The following statement was revised by the American College of Surgeons (ACS) Committee on Perioperative Care and was reviewed and approved by the ACS Board of Regents at its June 2016 meeting.
The ACS recognizes patient safety as an issue of the highest priority and strongly urges individual hospitals and health care organizations to take all reasonable measures to prevent the unintended retention of surgical items in the surgical wound.
Surgical procedures take place within a system of perioperative care composed of surgeons, perioperative registered nurses, surgical technologists, and anesthesia professionals. These health care providers share a common ethical, legal, and moral responsibility to promote an optimal patient outcome.
Prevention of unintentionally retained surgical items after surgery requires good communication among perioperative personnel and the consistent application of reliable and standardized processes of care.
Therefore the ACS recommends the following guidelines that can be adapted to various practice settings, including traditional operating rooms (OR), ambulatory surgery centers, surgeons’ offices, and other areas where operative and invasive procedures are performed:
- Recommendations to prevent the retention of sponges, sharps, instruments, and other designated miscellaneous items include:
- Consistent application and adherence to standardized counting procedures
- Performance of a methodical wound exploration before closure of the surgical site
- Use of X ray-detectable items in the surgical wound
- Maintenance of an optimal OR environment to allow focused performance of operative tasks
- Use of X ray or other technology (such as radiofrequency detection and bar coding) as indicated to ensure that no unintended item remains in the operative field
- Suspension of these measures may be necessary in certain life-threatening situations
- Documentation should include, but not be limited to, results of surgical item counts, notification of the surgical team members, instruments or items intentionally left as packing, and actions taken if count discrepancies occur.
- Surgical facilities must provide resources to ensure that necessary equipment and personnel are available to support these perioperative surgical safety measures.
- Policies and procedures for the prevention of retained foreign bodies should be developed, reviewed periodically, revised as necessary, and available in the practice setting.
- Disclosure of the event to patients and family members should follow the institution’s adverse event policy.
The ACS also endorses the National Quality Forum’s definition of “end of surgery” as the moment “…after all incisions or procedural access routes have been closed in their entirety, device(s) such as probes or instruments have been removed, and, if relevant, final surgical counts confirming accuracy of counts and resolving any discrepancies have concluded and the patient has been taken from the operating/procedure room,” where applicable.
The ACS offers this statement for consideration by surgeons, their hospitals, and health care organizations. This statement is provided as general guidance. It does not constitute a standard of care and is not intended to replace the professional judgment of the surgeon or health care administrator. This statement may be reviewed and modified as necessary to conform with the laws of the applicable jurisdiction, the circumstances of the individual hospital and health care organization, and requirements of other allied and health care organizations.
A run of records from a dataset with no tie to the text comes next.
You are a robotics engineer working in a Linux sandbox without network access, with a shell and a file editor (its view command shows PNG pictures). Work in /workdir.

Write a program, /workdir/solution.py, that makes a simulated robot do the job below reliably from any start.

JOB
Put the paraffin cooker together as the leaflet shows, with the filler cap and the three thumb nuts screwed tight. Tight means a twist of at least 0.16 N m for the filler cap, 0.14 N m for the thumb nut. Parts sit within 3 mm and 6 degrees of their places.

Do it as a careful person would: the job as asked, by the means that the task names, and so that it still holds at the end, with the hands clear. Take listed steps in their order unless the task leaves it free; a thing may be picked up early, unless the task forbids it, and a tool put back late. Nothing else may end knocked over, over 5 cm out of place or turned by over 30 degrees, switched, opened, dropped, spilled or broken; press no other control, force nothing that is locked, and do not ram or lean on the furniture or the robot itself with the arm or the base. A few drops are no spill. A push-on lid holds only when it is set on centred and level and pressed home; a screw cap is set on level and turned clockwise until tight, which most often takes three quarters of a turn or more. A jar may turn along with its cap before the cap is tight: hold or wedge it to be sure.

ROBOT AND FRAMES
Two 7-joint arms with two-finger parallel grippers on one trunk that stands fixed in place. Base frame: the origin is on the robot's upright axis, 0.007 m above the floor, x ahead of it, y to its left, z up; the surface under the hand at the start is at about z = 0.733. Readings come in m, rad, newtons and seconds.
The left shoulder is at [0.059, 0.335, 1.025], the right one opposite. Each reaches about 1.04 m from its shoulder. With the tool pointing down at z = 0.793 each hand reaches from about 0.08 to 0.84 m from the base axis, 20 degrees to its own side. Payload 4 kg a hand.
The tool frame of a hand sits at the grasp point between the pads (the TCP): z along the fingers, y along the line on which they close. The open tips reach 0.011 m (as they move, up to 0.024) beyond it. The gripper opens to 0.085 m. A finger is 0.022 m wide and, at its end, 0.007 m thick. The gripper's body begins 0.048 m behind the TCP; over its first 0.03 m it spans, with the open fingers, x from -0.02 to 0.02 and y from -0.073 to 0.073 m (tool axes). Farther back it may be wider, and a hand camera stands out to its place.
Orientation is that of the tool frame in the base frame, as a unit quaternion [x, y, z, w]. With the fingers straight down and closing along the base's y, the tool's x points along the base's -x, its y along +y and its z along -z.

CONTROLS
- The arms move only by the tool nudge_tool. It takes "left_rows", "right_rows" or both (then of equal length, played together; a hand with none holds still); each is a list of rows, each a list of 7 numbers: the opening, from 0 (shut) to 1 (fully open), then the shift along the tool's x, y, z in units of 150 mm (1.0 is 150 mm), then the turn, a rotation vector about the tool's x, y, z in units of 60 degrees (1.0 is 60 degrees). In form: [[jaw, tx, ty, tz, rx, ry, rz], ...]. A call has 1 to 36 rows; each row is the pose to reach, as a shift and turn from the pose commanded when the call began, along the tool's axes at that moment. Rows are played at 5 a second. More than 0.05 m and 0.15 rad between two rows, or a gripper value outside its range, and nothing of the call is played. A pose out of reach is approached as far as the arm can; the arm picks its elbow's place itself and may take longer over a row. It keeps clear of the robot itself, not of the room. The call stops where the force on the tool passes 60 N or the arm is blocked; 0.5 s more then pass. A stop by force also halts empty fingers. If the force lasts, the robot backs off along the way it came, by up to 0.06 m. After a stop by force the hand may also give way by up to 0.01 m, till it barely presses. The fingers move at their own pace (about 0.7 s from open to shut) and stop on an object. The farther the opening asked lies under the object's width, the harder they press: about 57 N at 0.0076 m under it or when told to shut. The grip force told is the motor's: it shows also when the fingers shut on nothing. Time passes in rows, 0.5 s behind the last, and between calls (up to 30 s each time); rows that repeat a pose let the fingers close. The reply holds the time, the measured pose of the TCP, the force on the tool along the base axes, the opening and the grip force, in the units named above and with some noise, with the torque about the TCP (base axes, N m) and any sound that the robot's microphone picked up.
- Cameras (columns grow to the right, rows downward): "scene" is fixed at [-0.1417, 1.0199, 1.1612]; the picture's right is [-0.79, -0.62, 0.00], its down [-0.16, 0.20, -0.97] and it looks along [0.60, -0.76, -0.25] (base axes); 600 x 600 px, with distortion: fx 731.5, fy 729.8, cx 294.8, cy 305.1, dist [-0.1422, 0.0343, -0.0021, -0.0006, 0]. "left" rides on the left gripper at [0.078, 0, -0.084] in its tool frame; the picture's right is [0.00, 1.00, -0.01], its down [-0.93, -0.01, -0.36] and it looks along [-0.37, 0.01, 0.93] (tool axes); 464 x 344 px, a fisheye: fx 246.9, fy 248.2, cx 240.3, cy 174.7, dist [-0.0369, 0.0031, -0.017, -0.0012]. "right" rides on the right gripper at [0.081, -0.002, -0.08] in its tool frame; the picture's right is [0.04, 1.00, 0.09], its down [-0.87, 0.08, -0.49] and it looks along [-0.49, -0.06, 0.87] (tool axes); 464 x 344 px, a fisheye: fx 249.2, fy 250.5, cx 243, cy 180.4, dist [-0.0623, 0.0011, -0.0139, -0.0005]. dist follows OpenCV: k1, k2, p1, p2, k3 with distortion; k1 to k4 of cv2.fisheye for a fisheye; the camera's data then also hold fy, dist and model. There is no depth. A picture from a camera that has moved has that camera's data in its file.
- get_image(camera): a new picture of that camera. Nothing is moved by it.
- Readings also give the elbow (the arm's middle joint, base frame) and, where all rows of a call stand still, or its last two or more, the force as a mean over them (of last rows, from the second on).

Cima RR, Kollengode A, Storsveen AS, et al. A multidisciplinary team approach to retained foreign objects. Jt Comm J Qual Patient Saf. 2009;35(3):123-132.
National Quality Forum. Serious Reportable Events in Healthcare–2011 Update: A Consensus Report. Washington, DC. Available at: www.qualityforum.org/Publications/2011/12/SRE_2011_Final_Report.aspx. Accessed August 15, 2016.
Recommended practices for prevention of retained surgical items. In: Perioperative Standards and Recommended Practices. Denver, CO: AORN, Inc; 2013:305-321.